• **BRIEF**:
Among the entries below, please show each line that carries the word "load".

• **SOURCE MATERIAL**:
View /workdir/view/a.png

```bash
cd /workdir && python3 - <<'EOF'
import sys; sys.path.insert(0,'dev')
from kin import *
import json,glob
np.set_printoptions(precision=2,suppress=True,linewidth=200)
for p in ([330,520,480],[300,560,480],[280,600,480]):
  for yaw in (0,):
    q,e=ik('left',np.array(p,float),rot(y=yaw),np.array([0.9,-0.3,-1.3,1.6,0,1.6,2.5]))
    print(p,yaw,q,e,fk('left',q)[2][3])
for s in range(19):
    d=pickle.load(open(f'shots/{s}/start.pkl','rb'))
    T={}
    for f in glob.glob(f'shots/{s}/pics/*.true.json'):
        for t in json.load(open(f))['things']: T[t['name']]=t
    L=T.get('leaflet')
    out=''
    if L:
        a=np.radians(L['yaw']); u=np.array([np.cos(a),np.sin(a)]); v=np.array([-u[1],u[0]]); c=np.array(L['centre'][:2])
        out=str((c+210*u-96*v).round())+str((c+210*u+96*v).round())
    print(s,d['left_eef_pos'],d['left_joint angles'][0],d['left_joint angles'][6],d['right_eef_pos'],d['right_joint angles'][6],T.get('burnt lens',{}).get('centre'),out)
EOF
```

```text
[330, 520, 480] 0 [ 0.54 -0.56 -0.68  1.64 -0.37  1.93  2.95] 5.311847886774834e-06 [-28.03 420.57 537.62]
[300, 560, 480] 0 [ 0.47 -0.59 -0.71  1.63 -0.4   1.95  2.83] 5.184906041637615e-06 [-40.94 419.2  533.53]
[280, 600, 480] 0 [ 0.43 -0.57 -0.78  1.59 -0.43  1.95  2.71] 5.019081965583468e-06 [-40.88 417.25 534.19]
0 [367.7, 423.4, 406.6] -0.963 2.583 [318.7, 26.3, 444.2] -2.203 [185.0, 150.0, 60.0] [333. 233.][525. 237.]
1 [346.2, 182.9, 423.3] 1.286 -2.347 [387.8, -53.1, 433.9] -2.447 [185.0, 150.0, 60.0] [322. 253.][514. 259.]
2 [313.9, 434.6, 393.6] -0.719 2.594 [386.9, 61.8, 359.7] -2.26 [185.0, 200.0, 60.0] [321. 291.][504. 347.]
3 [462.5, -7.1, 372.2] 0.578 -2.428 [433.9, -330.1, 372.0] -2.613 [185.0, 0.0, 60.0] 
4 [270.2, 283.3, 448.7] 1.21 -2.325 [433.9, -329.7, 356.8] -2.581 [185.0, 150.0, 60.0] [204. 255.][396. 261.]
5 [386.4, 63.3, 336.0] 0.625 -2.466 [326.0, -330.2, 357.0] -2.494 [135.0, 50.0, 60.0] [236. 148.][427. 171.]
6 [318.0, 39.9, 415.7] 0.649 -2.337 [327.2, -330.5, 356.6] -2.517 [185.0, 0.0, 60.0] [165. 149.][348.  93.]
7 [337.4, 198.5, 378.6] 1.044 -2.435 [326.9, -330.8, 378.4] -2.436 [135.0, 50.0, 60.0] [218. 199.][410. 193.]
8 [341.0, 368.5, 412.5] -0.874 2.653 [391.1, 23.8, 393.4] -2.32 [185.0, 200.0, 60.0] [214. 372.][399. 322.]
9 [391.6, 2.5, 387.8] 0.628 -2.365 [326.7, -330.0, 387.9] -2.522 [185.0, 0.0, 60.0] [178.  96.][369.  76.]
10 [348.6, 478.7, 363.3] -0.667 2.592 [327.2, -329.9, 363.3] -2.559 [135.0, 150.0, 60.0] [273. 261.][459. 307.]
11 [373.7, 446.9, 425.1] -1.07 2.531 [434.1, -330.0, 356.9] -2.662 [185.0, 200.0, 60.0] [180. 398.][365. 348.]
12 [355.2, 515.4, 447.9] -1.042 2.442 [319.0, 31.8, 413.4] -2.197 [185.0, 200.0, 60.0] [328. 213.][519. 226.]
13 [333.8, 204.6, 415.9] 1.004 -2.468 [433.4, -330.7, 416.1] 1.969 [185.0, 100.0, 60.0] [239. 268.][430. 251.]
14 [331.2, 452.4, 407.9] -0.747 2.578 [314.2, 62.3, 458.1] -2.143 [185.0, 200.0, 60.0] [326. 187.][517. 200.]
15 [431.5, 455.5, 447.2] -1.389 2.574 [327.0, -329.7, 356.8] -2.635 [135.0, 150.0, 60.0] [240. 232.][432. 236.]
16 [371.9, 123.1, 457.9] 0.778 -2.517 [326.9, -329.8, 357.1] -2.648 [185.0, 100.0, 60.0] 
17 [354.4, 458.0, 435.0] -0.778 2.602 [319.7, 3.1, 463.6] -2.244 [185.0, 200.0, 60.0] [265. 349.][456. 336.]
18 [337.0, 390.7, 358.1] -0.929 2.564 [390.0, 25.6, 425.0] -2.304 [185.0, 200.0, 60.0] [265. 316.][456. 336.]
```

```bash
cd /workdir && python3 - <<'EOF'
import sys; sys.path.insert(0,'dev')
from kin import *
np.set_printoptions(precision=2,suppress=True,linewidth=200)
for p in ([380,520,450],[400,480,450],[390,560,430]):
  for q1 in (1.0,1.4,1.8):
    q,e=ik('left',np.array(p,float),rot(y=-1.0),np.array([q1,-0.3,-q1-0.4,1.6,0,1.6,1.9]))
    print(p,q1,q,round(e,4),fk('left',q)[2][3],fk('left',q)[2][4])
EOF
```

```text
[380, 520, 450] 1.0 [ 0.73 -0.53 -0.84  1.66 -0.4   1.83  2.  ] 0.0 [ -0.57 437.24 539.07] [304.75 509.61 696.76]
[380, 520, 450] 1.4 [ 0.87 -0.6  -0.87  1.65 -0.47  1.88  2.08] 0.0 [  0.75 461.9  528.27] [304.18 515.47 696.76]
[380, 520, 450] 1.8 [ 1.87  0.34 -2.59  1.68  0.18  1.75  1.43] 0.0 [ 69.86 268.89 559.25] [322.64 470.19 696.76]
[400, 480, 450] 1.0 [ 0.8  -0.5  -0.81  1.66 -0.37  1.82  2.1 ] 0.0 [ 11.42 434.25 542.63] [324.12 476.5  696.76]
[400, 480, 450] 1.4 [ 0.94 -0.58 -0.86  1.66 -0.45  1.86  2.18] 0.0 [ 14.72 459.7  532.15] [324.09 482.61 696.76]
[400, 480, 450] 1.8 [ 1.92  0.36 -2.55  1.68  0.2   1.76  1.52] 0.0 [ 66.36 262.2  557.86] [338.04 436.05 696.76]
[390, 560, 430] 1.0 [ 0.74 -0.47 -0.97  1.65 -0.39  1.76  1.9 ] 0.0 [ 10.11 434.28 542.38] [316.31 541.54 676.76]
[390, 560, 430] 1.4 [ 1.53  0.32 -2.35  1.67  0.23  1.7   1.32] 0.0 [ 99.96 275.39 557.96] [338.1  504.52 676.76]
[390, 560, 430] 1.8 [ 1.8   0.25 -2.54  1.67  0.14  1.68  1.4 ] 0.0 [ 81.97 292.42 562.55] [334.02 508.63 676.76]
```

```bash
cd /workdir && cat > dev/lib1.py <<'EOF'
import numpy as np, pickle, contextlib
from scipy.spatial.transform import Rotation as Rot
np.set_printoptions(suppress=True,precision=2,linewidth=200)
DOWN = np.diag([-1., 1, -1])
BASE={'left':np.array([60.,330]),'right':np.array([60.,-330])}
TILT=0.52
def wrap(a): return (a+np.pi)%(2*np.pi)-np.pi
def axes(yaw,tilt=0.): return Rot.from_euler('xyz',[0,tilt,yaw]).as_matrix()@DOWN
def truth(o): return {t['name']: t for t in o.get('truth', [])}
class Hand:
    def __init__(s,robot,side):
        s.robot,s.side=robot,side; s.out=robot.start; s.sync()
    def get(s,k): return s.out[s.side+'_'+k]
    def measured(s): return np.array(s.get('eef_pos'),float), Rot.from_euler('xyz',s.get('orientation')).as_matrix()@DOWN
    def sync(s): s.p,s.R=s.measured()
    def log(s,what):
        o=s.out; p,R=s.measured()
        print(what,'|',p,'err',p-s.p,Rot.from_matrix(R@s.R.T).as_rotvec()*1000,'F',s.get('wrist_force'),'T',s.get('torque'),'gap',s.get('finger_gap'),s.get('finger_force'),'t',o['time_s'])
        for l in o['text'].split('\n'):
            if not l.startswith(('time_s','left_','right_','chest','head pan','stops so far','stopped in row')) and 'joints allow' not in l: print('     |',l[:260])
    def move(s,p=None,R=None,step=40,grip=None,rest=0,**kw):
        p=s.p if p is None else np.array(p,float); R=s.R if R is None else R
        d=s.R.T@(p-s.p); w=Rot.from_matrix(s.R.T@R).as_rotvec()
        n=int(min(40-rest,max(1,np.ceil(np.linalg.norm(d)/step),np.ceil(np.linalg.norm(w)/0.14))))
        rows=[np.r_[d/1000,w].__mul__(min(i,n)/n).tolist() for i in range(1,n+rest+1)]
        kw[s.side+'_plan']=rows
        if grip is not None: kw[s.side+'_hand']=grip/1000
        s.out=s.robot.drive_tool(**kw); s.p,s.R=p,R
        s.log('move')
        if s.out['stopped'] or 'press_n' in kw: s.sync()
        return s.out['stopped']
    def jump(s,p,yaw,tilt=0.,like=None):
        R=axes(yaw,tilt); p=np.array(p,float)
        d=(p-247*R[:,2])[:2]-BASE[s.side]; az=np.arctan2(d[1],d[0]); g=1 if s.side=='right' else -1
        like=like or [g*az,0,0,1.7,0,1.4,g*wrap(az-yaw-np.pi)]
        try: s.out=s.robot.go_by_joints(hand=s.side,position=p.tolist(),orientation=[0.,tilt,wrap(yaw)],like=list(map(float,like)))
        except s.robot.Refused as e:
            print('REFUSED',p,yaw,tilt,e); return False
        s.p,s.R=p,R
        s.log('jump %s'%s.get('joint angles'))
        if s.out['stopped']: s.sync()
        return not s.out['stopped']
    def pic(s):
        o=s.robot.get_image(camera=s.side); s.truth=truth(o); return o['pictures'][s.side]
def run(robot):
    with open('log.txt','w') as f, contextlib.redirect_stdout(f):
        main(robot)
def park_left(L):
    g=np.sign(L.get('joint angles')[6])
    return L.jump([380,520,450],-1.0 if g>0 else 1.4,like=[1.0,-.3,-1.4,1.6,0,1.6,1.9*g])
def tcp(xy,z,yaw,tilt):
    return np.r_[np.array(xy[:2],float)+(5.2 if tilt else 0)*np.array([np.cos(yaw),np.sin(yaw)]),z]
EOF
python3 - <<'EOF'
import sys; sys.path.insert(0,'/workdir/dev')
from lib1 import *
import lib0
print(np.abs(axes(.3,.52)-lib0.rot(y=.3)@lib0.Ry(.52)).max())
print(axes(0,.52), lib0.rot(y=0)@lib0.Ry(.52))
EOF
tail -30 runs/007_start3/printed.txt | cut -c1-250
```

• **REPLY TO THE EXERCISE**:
    d=pickle.load(open(f'shots/{s}/start.pkl','rb'))
        for t in json.load(open(f))['things']: T[t['name']]=t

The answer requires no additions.